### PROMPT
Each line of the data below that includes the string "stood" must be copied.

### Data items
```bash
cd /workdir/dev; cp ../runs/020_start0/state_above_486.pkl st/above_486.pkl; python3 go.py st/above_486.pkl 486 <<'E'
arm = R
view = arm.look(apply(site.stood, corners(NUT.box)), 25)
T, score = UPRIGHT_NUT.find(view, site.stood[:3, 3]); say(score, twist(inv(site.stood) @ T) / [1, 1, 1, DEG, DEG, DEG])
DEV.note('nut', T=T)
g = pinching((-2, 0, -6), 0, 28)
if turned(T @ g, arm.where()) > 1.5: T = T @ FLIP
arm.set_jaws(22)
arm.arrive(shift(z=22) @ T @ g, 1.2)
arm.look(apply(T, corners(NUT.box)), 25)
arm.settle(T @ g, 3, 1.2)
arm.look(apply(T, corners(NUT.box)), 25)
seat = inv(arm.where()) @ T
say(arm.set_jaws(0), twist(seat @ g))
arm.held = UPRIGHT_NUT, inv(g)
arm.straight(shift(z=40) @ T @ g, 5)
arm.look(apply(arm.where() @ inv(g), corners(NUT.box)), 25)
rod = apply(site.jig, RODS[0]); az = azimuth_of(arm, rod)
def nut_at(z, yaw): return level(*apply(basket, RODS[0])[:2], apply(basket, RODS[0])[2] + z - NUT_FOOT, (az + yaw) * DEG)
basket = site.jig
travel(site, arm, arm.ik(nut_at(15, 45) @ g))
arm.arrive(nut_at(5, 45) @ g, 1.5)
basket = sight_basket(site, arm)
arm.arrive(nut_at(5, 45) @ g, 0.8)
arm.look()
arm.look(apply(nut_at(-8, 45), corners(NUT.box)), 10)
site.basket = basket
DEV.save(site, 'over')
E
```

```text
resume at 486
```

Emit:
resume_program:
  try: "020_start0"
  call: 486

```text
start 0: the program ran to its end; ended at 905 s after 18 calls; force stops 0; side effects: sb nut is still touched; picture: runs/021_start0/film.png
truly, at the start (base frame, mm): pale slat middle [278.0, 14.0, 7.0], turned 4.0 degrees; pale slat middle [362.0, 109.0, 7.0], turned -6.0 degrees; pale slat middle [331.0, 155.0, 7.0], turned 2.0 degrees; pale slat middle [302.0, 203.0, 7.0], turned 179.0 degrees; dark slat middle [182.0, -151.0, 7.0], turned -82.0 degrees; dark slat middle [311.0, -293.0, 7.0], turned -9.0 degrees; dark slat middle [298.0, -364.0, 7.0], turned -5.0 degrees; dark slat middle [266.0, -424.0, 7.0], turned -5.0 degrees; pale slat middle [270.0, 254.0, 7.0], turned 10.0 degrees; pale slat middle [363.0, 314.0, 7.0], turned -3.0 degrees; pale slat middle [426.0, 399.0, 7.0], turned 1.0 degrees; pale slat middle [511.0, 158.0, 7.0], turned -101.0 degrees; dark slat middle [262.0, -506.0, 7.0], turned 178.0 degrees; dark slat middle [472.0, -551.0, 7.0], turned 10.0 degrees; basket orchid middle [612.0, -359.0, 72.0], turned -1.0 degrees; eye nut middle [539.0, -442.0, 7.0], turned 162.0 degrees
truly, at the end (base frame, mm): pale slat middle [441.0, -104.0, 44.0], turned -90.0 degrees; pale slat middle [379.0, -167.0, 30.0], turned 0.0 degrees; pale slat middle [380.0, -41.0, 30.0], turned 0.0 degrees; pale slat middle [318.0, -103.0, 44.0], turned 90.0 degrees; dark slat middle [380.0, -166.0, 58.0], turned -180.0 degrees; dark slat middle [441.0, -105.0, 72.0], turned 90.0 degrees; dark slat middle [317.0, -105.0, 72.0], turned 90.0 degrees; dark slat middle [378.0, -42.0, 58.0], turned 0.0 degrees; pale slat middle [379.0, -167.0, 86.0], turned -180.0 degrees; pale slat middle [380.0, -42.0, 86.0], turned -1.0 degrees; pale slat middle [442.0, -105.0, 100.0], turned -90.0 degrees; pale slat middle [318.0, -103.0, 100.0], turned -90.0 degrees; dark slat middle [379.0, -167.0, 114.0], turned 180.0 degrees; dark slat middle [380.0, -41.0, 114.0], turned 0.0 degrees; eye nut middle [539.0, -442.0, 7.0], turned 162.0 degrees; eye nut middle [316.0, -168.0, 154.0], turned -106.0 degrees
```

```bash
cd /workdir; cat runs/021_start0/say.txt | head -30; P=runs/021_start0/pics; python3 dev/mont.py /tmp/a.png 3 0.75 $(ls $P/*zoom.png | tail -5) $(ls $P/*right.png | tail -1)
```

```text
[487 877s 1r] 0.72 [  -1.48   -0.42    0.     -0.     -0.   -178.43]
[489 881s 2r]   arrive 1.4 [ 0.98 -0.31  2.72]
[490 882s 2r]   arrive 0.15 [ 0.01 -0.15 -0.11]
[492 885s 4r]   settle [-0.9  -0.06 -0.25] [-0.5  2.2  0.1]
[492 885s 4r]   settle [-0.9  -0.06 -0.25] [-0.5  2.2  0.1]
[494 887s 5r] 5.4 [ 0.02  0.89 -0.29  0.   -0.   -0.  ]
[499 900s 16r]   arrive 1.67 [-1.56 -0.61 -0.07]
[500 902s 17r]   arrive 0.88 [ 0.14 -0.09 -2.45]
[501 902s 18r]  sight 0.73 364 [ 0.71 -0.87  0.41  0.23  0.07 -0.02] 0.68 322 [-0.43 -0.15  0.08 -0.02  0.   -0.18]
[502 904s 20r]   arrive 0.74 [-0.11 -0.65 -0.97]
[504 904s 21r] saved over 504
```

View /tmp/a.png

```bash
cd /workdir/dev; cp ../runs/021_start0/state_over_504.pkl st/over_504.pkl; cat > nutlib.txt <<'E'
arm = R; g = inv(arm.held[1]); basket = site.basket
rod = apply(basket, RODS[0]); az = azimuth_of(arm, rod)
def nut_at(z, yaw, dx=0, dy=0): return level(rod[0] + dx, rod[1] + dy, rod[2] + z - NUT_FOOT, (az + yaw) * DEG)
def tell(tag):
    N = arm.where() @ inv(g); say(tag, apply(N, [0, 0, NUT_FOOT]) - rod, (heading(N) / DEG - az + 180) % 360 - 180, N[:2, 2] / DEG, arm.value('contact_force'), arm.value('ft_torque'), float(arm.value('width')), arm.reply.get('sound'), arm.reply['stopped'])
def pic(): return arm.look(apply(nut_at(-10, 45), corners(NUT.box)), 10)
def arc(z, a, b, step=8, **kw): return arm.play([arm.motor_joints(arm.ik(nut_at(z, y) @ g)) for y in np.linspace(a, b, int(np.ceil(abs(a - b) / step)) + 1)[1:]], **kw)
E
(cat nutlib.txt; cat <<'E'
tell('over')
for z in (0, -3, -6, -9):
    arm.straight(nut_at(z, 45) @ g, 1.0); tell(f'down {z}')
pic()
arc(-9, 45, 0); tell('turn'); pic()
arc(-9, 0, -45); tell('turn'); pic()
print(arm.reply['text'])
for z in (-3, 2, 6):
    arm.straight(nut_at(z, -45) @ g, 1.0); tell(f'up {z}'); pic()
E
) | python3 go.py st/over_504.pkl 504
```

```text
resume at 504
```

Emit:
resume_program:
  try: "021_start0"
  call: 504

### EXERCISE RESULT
view = arm.look(apply(site.stood, corners(NUT.box)), 25)
T, score = UPRIGHT_NUT.find(view, site.stood[:3, 3]); say(score, twist(inv(site.stood) @ T) / [1, 1, 1, DEG, DEG, DEG])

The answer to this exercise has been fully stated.